Defund the Senate

by | Oct 14, 2021 | Politics | 3 comments

Americans once again find their national well being captive to the depredations of the United States Senate. Alas, this is hardly the first time. Throughout its history the Senate has functioned as a barrier against needed social reform, and a bastion of reaction in a government that already maintains severe restrictions on the ability of the American people to better their society. Progressive Americans need to escape from the mentality that they must accept a system serving all of us, and especially our most vulnerable citizens, poorly for the third century in a row.

The history of the United States Senate is hardly a glorious one. It was created during the framing of the Constitution as an insurance policy for the slave states in case the North ever outweighed the South in population. This was in fact quite prescient of the slavers, for a majority of Americans lived at the time in Southern states. But slavers saw a future in which the North, with its industry and enterprise, could outvote the South in a truly representative body, so they created the Senate to guard their privileges.

The Senate has functioned as intended since the slave aristocracy insisted in implanting it in our founding compact. For generations, the Southern-dominated Senate blocked popular civil rights laws. The first federal anti-lynching legislation passed the U.S. House during Teddy Roosevelt’s administration, but the Senate blocked it, and future iterations of the same bill, for decades after T.R. had left the White House. The U.S. House passed its first civil rights bill of the twentieth century in the 1920s; Dixie’s barons in the Senate consigned the legislation to oblivion.

In the information age, the Senate has continued its dubious traditions. A master of parliamentary minutiae, Republican Leader Mitch McConnell has utilized copious applications of the filibuster to block a progressive agenda. The last comprehensive climate legislation to pass the House met its death in the upper chamber. McConnell, with his diabolical intrepidity, used his authority as Leader to steal a U.S. Supreme Court seat from the first Black president. And today, despite the For the People Act having passed the House, Senate conservatives have kept democracy reform bottled up. Our democracy is not safe from the Senate.

At PoliticsNC, we always like to draw North Carolina connections. In the case of the Senate, there are many, and they should not make us proud. Our state’s Senator Josiah Bailey led the Southern Bloc’s filibuster against anti-lynching legislation in the 1930’s. A few decades later, with de jure segregation gone but bigotry still rampant back home, Senator Jesse Helms filibustered the Martin Luther King, jr. Holiday. Senator Sam Ervin left a complicated and in many ways troubling legacy, but his achievements were also considerable. Besides Ervin and Terry Sanford, our senators have largely been unremarkable.

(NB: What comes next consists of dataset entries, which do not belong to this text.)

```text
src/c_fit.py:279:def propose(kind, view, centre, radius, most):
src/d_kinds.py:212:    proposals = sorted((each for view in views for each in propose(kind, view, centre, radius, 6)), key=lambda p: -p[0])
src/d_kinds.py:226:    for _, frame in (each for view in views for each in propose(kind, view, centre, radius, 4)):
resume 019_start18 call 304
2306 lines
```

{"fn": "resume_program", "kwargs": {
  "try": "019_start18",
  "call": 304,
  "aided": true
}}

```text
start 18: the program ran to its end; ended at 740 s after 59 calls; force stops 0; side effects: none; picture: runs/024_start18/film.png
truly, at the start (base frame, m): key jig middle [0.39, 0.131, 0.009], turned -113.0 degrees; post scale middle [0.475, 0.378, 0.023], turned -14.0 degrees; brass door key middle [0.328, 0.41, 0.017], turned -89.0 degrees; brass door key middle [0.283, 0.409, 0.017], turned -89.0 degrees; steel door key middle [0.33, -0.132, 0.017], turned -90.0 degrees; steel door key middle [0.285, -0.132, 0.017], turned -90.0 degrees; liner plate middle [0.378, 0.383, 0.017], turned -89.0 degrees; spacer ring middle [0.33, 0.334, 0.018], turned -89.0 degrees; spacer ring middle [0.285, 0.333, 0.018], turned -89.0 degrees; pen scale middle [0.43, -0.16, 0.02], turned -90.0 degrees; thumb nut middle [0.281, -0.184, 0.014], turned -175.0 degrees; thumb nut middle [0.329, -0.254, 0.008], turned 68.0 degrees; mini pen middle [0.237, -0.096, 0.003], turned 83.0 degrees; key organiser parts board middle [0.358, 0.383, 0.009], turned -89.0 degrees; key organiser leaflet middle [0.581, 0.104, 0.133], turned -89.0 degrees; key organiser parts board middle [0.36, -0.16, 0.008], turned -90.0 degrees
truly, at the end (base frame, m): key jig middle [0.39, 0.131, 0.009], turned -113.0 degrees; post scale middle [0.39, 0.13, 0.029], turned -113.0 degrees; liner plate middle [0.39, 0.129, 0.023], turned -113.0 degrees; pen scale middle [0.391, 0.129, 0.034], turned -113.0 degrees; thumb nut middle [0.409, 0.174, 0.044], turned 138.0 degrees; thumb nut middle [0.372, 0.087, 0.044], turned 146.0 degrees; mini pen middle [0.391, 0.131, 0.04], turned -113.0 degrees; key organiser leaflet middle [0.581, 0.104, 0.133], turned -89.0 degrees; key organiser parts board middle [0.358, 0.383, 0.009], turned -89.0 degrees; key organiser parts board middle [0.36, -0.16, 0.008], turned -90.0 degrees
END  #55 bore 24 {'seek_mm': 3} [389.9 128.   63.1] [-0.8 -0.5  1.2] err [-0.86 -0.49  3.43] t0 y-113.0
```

What is to be done? It’s not hopeless. Across the pond, Great Britain experienced similar frustrations with the undemocratic House of Lords, so they stripped the chamber of any power over lawmaking. American progressives should defang the United States Senate by removing its power to influence legislation or appointments. Our democracy is endangered, more so than at any time since the Civil War. We can’t afford to let the Senate drag us down the road to a tyrannical state.

3 Comments

  1. j bengel

    While you’re about it, how about we do away with the Electoral College as well. Both serve only to subvert the will of the majority, as evidenced by the fact that two elections in this century alone have ushered a Republican into the White House who failed to win a majority of the popular vote. Bills with overwhelming popular support go to the Senate to die on the altar of McConnell’s filibuster. Hopefully he joins them sooner than late. Though by then it may already be too late.

    The House of Lords was devised to give the British gentry their own power over the rule of the empire as a counterweight to popular majority. Without that provision, the UK might yet be a monarchy subject to the Divine Right of Kings.

    The serfs of feudal England also have their analog in present day America (and elsewhere). And for so long as the sheep flock to the shepherd, it will remain so. The slavering loyalty of the MAGAtt Cult positively reeks of it, despite all their claims to the contrary. It has always been so. That is not unique to America, nor to this period of history.

    But don’t worry. It will all be over soon. The stasis of the current system will ultimately lead to all of us being replaced by whatever species is destined to follow homo sapiens. I hope they’re smarter than we are.

  2. Bobby Padgett

    If it had not been for Nixon and Watergate, Sam Ervin would have been on the dustpile of history as yet another Southern bigot in the Senate as he drafted the Southern Manifesto, opposed the Voting Rights Act, Immigration and Naturalisation Act. He gets a pass from liberals because of Watergate and his strict constructionist viewpoint that opposed expanded police powers. The only reason he got the committee chairmanship was that he was not running for re-election.

  3. Andrew

    Really enjoying your articles over the past few months! You have a keen understanding of the nuances in NC politics and history that is lacking among much punditry these days.